Esa insolencia de verano, escrita por Denis Lapière y dibujada por el catalán Rubén Pellejero es, sin embargo, una pequeña obrita de arte porque los paisajes, las ambientaciones, la forma de abordar situaciones y hasta los ridículos verbos intransitivos del castellano están bien colocados, ni más arriba ni más abajo. Allí sí están los anarquistas, los matones, los pintores calientes, las fotógrafas ultramonas, los fotógrafos audaces, los homosexuales picarones, los comunistas al rojo vivo, los taxistas buena onda, los políticos con pistola y las putas pobres de piqueras desfallecidas. Parece que están todos, y la ventaja para aquella historia es que sus principales protagónicos están muertos. De hecho, todos están muertos, excepto los autores.

Así que, ¿cómo describir al México del 2013 sin que las maestras universitarias digan que se hace apología del criminal? ¿Dónde caben los 121 mil muertos de Calderón y Peña Nieto, lo macabro que no queremos y que además no pedimos, y nuestra paz forzada a tiros? De todas maneras es un cómic, y así como los diarios y todos los medios de comunicación, eligen una parte para mostrar. Pero para qué clavarse si ya se acerca la quincena y el Supermán sale cada quince días, junto con el Batman, perfectamente editados y maquetados por Televisa y sus secuaces. O si uno quiere esperar todavía un poco más, los nuevos cómics de los walking deads no tardan ni tantito. Es como todo. Revisar al Kalimán con el único objetivo de decir que fue creado por mexicanos es tan de güeva como aventarse alguna saga sesentera del Hombre Araña o El Sargento Furia, cuando lo único negro que tenía era su alma de celulosa.

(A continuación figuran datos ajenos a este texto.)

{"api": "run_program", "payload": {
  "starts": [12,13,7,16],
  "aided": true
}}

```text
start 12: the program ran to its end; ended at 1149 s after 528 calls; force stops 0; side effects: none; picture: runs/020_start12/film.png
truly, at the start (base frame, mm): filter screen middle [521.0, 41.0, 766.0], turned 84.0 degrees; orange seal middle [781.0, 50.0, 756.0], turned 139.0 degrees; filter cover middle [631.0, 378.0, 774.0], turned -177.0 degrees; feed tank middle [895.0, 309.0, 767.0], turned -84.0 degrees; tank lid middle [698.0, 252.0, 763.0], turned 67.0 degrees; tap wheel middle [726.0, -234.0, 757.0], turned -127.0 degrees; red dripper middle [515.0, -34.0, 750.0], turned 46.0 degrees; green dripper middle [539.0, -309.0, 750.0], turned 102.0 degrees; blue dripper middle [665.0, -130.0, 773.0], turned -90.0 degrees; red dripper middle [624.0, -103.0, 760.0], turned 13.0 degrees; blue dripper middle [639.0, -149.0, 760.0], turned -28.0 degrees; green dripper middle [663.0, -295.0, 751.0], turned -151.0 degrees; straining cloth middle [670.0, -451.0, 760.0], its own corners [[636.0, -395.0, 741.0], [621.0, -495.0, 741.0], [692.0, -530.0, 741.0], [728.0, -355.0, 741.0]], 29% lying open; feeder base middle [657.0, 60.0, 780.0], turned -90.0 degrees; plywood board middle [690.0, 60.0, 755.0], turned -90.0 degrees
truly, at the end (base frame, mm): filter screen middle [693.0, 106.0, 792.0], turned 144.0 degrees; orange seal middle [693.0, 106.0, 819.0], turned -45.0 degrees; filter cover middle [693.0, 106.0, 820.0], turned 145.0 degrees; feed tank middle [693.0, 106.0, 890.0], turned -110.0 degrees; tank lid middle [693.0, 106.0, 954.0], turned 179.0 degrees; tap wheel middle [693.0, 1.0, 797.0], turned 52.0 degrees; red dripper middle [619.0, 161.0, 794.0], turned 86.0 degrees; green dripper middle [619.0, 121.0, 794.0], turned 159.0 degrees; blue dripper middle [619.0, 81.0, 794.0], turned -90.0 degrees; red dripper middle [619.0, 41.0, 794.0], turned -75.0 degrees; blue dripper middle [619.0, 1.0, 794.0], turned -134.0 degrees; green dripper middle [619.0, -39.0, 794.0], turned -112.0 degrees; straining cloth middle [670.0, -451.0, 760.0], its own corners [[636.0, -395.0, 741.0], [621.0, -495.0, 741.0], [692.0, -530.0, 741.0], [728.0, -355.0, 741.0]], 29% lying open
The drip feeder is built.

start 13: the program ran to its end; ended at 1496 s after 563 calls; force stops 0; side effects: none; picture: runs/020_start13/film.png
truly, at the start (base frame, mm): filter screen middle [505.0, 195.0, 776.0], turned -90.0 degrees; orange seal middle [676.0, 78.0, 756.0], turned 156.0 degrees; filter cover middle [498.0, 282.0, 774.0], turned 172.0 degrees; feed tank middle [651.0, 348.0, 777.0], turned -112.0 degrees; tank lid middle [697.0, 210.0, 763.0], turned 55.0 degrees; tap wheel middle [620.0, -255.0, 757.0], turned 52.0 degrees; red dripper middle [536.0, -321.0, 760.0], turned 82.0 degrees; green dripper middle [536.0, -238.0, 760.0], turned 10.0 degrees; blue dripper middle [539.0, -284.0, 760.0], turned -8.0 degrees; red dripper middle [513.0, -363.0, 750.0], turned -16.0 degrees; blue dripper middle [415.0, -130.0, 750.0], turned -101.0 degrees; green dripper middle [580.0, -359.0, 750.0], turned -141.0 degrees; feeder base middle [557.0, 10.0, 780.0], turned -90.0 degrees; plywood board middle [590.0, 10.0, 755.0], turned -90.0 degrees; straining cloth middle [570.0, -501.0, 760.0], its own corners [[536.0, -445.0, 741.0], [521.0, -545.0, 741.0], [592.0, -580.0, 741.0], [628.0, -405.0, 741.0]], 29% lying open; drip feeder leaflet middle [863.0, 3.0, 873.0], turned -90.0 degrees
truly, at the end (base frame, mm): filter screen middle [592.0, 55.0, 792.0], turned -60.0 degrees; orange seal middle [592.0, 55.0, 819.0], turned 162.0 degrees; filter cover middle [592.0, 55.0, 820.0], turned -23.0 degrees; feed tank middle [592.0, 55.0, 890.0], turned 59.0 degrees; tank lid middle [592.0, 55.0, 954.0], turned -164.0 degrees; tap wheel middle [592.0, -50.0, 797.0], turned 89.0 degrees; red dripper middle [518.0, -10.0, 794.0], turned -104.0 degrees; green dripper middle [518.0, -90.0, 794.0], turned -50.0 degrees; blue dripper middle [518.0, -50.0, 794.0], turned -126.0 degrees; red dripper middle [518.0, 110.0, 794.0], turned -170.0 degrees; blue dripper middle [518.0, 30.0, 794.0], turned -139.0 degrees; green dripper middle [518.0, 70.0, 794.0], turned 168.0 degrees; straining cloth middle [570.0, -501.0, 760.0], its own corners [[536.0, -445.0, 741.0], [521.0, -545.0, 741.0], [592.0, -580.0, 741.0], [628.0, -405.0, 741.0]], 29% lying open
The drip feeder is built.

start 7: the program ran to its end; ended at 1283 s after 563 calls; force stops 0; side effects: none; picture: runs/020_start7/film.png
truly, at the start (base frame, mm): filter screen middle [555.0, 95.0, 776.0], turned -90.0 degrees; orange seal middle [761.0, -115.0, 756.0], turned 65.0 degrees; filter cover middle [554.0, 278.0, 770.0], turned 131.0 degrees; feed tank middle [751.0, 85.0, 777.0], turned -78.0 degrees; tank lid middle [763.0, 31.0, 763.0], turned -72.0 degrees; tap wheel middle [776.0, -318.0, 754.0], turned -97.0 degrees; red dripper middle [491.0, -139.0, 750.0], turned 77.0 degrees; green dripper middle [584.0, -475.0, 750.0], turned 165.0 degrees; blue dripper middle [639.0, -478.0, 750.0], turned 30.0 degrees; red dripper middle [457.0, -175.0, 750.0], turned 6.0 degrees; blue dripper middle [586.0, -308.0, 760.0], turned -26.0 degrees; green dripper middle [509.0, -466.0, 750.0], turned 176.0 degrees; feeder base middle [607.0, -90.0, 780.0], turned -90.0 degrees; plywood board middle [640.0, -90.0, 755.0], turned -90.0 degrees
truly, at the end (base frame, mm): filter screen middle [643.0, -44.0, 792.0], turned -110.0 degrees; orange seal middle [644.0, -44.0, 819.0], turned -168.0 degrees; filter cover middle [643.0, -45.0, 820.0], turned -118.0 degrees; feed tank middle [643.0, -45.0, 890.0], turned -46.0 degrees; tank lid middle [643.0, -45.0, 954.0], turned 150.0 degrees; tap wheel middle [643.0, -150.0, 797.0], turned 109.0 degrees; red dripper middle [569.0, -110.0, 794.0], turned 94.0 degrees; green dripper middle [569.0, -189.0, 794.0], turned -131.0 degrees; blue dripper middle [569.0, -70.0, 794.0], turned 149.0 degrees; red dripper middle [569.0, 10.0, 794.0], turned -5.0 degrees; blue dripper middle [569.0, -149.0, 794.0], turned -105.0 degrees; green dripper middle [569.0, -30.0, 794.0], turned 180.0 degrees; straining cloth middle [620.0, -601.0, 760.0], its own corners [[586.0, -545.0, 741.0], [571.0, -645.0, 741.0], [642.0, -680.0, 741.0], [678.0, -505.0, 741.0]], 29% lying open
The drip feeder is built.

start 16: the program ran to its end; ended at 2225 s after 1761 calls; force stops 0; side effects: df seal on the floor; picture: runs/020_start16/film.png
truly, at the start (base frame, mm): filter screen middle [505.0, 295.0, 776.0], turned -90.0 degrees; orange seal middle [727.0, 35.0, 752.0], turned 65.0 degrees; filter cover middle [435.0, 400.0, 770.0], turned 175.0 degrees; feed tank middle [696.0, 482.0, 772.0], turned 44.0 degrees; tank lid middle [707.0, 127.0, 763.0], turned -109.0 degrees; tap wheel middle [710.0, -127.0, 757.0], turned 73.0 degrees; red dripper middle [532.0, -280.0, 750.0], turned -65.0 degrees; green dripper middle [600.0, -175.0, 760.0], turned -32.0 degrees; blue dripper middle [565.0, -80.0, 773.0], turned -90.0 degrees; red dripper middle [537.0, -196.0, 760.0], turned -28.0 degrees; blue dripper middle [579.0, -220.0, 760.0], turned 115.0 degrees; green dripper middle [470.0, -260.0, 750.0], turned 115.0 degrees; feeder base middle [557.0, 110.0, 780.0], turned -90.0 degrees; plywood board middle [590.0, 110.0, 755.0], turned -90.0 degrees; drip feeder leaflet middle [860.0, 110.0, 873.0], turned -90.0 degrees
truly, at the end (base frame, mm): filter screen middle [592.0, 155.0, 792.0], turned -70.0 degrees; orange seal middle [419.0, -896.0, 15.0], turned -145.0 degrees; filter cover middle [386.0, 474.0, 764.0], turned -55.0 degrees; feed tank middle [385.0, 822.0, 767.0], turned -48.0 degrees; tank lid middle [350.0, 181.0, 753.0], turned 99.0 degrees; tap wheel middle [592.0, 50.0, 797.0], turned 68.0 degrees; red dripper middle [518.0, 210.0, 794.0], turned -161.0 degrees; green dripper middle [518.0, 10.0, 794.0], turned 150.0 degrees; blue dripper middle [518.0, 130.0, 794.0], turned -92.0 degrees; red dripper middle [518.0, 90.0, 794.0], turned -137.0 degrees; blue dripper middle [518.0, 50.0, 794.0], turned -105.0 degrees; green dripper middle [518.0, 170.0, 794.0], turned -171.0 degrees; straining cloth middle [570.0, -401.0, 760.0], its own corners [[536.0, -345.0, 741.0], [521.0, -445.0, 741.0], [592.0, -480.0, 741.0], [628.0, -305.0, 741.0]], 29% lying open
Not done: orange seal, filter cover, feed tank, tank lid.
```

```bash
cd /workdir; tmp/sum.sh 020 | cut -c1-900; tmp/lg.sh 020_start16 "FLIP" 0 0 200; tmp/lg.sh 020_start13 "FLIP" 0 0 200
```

Mientras pasan 60 años para que los cárteles narcotraficantes sean explicados de otra forma –una guerra de guerrillas, por ejemplo, una lucha armada entre políticos de pacotilla- los Illuminati se divierten jugando con los símbolos. La ese supermanesca como anticipo del ojo que todo lo ve o el infinito turbulento aparecen por doquier, hasta en los conciertos de Nelly Furtado y sus pases dobles regalados en algún lugar de Polonia. El símbolo no tiene poderes místicos, ni siquiera mágicos, como pretendía Beto el Boticario, pero sin el emblema pocos son menos que nada. Los cómics justifican y oficializan esas formas patrocinadas por patadas energéticas de Monster y Red Bull, garras y toros. Y a veces cruces o budas sonrientes, serios, le ponen tono a la sicosis del quebranto. Nadie quiere saber nada cuando ya lo sabe todo, o al menos todo de esa parte de la historia que le traspasa a uno y no lo deja dormir porque las ventanas están abiertas y por allí se cuela, se cuela, se cuela.